Easterbrook recounted a story from Scalia’s days while working for the Justice Department when Scalia took issue with the basis of a report because, Easterbrook said, the “legal analysis in the report was all being made up.”

“Leaning back in his chair, puffing on his pipe — which was lawful in the Department of Justice — he repeated, ‘You’re making it all up, you’re just making it all up,’” Easterbrook said.

“The few words that Nino Scalia spoke in the attorney general’s conference room 40 years ago reflected the core of his jurisprudence and announced the path he was to take for the rest of his life, a path that requires all public officials to ground all of their decisions in texts adopted through the constitutional process,” Easterbrook said.

“He helped to transform the Supreme Court which today has embraced the textual approach. His influence will be missed there, but I will miss him even more as a friend.”

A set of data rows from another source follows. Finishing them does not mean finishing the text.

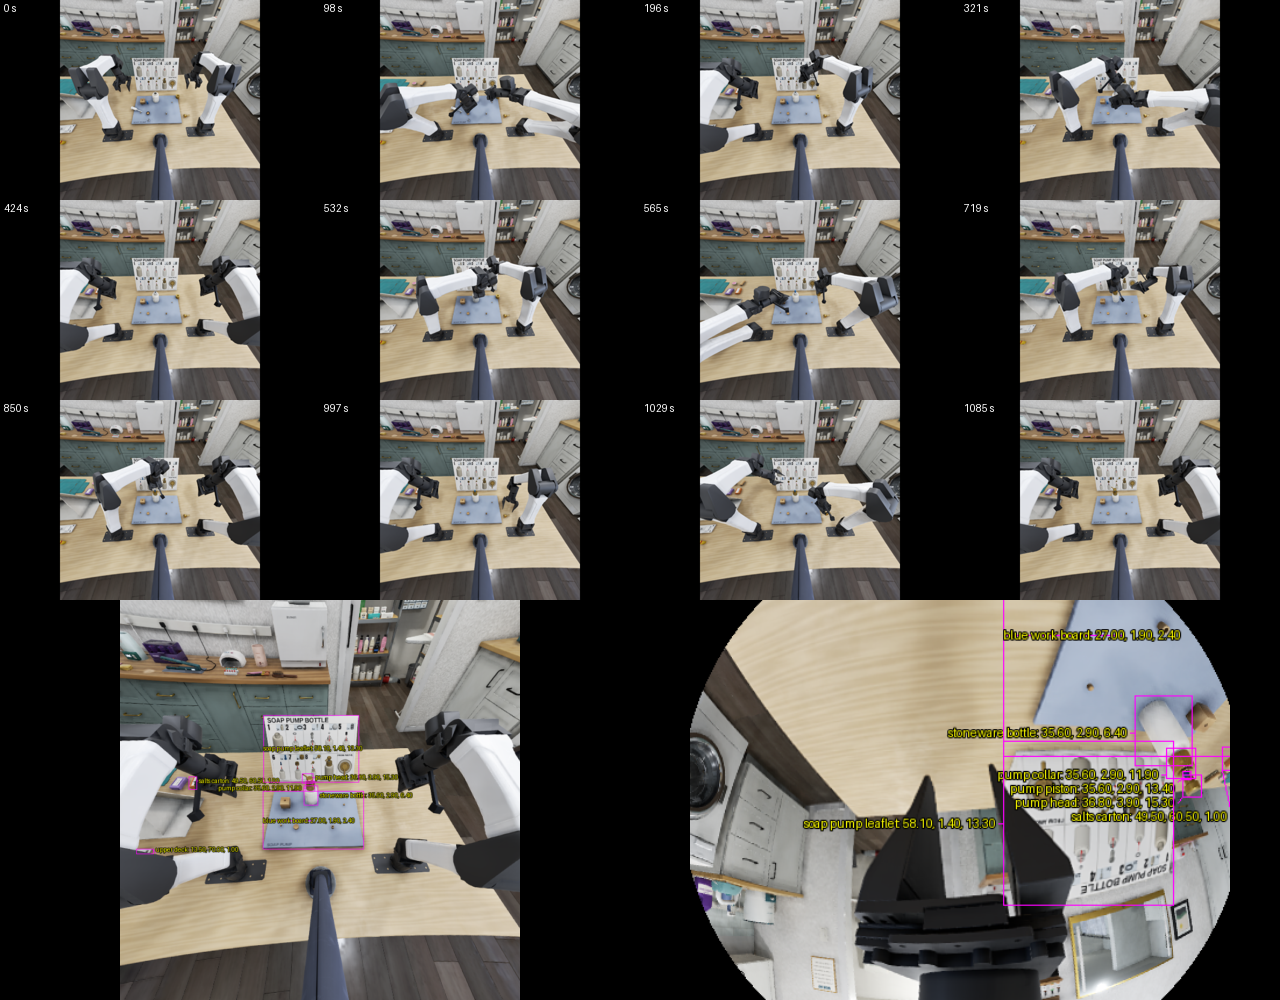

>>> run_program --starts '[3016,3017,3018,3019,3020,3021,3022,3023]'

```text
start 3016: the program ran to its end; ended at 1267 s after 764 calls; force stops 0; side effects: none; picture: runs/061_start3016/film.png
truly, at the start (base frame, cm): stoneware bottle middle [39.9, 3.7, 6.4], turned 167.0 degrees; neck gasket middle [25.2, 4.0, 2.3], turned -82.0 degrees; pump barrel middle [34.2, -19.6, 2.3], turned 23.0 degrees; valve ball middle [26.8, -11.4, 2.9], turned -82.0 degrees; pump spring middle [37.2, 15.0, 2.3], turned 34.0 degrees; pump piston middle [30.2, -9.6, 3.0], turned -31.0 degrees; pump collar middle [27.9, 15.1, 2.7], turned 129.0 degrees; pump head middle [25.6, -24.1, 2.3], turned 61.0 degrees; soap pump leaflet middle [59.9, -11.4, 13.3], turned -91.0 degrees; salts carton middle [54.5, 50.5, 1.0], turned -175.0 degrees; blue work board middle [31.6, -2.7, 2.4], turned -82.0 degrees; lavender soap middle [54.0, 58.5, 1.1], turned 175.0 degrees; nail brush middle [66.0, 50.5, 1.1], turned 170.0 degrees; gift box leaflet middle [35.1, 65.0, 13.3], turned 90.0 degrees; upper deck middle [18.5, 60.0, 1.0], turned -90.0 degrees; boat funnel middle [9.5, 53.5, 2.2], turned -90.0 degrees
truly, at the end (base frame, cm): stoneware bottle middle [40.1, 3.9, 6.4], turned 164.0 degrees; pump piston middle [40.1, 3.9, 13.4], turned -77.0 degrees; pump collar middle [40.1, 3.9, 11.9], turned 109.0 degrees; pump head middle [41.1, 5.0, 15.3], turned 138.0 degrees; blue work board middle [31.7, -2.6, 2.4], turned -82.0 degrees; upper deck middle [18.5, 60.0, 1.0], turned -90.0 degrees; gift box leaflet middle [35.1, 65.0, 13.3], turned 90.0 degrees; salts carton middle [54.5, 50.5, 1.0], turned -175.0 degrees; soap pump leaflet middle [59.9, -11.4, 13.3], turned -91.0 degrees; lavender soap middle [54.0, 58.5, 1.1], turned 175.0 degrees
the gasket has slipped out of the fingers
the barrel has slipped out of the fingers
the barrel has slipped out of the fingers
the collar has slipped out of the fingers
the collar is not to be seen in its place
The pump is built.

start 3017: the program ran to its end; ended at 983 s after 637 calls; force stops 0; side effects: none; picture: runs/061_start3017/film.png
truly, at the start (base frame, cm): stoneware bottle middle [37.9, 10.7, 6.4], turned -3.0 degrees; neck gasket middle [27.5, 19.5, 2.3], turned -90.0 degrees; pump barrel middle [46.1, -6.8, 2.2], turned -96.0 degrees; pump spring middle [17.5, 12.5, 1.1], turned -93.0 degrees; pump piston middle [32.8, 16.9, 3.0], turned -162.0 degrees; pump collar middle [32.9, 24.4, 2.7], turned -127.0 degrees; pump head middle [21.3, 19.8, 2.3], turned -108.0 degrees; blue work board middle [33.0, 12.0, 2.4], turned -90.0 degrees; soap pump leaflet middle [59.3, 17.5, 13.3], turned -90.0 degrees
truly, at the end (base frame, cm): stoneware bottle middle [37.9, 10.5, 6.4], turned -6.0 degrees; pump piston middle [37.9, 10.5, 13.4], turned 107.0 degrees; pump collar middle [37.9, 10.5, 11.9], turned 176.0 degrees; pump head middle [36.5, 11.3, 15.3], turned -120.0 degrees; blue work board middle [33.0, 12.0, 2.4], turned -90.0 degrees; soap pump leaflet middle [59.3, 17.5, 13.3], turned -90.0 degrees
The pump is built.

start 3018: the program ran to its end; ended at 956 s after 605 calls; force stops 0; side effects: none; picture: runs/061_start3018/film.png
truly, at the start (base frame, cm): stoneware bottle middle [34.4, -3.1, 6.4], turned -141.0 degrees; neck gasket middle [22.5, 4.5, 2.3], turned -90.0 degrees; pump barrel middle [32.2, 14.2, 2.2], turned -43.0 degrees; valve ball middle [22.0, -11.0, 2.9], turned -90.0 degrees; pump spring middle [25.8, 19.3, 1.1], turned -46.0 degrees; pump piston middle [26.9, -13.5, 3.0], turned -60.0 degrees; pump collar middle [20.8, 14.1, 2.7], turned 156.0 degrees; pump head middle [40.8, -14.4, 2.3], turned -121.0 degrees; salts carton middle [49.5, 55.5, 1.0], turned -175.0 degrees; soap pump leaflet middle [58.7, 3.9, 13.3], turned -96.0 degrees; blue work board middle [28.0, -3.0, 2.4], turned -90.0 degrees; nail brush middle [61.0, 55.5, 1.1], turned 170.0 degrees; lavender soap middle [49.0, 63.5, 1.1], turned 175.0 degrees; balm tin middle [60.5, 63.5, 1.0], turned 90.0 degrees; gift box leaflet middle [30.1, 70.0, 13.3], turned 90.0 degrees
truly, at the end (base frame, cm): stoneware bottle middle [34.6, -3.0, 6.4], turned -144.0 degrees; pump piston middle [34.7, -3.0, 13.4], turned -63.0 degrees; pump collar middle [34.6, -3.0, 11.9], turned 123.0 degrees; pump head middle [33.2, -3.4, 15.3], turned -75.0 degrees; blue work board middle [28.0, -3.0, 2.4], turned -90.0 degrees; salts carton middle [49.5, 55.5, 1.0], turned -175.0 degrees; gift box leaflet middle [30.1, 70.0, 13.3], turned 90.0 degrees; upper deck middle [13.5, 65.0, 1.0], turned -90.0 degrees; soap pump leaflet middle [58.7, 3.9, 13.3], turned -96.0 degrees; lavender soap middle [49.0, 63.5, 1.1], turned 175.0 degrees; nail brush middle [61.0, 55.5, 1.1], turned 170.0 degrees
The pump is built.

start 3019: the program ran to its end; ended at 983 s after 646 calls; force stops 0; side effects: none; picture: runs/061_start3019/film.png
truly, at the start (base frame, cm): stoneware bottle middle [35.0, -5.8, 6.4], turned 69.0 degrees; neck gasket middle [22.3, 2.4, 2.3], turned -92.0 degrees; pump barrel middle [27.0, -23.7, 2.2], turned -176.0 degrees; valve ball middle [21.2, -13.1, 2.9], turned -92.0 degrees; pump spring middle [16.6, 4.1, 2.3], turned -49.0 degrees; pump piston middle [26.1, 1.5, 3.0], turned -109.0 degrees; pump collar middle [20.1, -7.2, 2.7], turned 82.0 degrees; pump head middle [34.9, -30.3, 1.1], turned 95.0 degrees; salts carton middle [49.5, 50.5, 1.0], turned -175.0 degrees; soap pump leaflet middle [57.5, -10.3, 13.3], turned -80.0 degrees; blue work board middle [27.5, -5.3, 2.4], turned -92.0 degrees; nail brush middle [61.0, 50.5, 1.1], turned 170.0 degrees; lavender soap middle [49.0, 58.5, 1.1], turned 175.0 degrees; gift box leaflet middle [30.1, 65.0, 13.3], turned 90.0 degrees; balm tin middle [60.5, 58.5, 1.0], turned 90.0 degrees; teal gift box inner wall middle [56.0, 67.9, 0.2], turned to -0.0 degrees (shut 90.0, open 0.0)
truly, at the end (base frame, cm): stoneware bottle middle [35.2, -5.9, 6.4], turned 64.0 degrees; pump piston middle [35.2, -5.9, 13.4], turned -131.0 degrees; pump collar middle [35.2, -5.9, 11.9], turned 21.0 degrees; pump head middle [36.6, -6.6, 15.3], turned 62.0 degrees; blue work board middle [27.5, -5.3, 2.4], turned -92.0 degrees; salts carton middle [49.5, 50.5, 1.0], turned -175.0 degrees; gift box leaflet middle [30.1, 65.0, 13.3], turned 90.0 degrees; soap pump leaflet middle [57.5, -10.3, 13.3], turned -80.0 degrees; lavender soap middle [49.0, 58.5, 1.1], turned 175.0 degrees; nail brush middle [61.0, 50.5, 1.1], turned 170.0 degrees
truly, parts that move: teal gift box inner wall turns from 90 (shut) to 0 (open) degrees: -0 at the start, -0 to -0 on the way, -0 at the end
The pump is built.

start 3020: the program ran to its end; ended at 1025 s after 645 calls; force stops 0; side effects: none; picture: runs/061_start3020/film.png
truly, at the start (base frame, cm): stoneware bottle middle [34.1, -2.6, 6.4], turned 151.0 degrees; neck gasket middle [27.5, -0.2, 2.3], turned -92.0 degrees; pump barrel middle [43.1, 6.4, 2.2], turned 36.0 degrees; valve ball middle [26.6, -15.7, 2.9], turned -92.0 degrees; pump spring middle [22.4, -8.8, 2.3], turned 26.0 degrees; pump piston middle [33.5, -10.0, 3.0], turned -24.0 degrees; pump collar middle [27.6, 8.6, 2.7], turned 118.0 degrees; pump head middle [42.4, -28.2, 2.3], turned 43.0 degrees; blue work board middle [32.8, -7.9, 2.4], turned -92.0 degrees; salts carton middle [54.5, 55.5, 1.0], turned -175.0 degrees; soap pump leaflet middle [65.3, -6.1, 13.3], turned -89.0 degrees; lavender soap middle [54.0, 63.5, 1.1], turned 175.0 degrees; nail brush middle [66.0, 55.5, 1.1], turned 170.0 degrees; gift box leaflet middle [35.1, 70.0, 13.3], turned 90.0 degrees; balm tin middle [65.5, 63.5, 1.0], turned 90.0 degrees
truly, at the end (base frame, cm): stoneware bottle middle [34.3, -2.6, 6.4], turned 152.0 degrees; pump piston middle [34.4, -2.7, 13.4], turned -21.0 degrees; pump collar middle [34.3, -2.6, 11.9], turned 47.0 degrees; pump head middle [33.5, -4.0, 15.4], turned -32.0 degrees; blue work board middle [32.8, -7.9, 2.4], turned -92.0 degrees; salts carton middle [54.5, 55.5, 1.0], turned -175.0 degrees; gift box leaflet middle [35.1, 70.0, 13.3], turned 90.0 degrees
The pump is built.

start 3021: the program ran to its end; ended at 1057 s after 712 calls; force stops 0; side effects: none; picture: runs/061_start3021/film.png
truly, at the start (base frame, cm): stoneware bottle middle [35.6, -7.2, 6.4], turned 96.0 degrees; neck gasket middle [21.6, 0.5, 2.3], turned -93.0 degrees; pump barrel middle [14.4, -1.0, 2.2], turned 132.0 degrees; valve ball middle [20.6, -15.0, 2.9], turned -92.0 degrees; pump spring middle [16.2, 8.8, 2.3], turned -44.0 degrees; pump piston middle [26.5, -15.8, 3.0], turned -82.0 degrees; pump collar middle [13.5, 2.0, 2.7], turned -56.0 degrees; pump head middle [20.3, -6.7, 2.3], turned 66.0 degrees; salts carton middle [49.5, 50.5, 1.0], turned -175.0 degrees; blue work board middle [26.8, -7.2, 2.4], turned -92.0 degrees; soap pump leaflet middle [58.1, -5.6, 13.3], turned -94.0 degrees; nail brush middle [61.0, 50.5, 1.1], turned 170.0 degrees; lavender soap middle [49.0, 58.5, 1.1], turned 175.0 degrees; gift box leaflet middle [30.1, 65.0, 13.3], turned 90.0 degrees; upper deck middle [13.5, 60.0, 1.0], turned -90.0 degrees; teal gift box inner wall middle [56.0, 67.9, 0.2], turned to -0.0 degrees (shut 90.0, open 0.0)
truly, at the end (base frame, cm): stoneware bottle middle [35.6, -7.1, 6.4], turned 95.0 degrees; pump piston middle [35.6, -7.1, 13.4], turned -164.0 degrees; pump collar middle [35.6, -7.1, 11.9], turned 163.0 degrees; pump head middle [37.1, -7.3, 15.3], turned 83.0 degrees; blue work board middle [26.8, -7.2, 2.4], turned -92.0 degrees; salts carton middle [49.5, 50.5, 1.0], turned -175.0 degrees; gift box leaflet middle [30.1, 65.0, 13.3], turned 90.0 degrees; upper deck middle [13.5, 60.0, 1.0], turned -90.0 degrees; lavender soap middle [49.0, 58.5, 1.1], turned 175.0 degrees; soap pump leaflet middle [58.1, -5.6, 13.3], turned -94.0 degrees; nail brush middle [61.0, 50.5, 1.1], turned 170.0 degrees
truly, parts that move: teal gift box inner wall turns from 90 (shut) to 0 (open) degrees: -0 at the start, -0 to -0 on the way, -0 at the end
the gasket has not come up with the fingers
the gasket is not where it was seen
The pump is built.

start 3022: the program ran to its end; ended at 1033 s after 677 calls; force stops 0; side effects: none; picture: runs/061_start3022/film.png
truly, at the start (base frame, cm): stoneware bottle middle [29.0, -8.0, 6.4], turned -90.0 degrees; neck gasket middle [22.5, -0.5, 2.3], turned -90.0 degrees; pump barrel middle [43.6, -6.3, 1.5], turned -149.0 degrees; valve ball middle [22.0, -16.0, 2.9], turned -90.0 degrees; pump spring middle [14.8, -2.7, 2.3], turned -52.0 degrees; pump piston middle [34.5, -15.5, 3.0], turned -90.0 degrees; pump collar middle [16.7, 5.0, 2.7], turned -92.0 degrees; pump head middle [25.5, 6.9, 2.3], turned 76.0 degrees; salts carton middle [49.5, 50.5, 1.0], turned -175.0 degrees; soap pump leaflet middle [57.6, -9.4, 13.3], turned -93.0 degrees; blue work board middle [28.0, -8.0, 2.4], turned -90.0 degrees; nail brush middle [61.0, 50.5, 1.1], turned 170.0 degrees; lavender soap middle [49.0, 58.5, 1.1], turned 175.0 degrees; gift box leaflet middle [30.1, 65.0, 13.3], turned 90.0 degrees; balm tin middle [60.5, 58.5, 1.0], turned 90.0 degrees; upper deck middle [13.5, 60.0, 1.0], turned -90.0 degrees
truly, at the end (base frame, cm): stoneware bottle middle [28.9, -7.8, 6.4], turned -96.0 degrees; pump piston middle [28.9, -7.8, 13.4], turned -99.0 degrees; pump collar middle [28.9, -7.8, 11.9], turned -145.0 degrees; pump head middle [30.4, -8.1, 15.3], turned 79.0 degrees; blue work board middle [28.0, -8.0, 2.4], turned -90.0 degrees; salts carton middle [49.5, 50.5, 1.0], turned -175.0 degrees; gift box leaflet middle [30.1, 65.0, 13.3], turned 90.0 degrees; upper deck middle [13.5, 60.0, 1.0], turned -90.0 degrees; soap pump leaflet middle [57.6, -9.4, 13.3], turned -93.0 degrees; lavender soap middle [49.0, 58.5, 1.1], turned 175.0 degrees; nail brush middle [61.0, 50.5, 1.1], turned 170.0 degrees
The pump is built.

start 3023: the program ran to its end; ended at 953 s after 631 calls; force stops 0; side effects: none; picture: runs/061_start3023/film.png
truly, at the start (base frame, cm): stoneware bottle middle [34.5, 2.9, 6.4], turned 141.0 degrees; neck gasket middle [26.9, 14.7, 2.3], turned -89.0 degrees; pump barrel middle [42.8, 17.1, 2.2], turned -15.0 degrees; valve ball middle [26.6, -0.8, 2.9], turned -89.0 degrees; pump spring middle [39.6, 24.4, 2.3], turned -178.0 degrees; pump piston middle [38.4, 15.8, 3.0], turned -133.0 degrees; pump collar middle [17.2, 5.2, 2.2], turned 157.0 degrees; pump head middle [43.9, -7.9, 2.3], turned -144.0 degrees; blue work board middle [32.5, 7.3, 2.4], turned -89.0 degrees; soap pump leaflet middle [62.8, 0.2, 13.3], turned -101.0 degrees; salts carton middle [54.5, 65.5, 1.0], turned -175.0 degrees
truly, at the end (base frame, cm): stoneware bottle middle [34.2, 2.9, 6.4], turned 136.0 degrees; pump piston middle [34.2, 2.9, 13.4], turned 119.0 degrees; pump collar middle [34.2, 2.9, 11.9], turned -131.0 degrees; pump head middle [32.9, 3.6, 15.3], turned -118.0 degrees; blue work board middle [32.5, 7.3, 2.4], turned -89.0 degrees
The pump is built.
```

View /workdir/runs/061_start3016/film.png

Wood, who also worked alongside Scalia as a faculty member of the University of Chicago, noted that Scalia’s career is known today for his strong views on certain issues, but she said she expects his opinions will have a lasting effect into the future.

“This was a person of tremendous commitment to the judiciary as we have seen both during the years he was on the court and thereafter, a person whose contribution is going to be difficult to measure in the short run, but obviously huge and we will see over the years, I think, continuing evidence of that,” Wood said. “It was my pleasure to be his friend and I am so glad he did spend the time he did in Chicago.”

Also in attendance Sunday were two of Scalia’s nine children, Ann Banaszewski, who lives in the Chicago area, and Eugene Scalia.

Eugene Scalia made a few remarks, thanking the organizations for hosting the tribute as another way for Scalia’s family to memorialize him.

“The public nature of his death has been a consolation to us as we’ve had opportunities for others to honor him,” Eugene Scalia said.

The event was organized under the leadership of Loyola’s Assistant Dean Jean M. Gaspardo, who became friends with Scalia after he taught at Loyola’s summer program in Rome in 2010 and again in 2015. She also got to know Ginsburg through the program, when she taught during the summer of 2009.

Gaspardo, a former president of the Catholic Lawyers Guild and an executive board member for the Lawyers Club of Chicago, said the two organizations and law school all have a deep respect for Scalia and were immediately on board with hosting the tribute to Scalia.

“We’re going to miss this giant who was part of the American judicial system,” she said.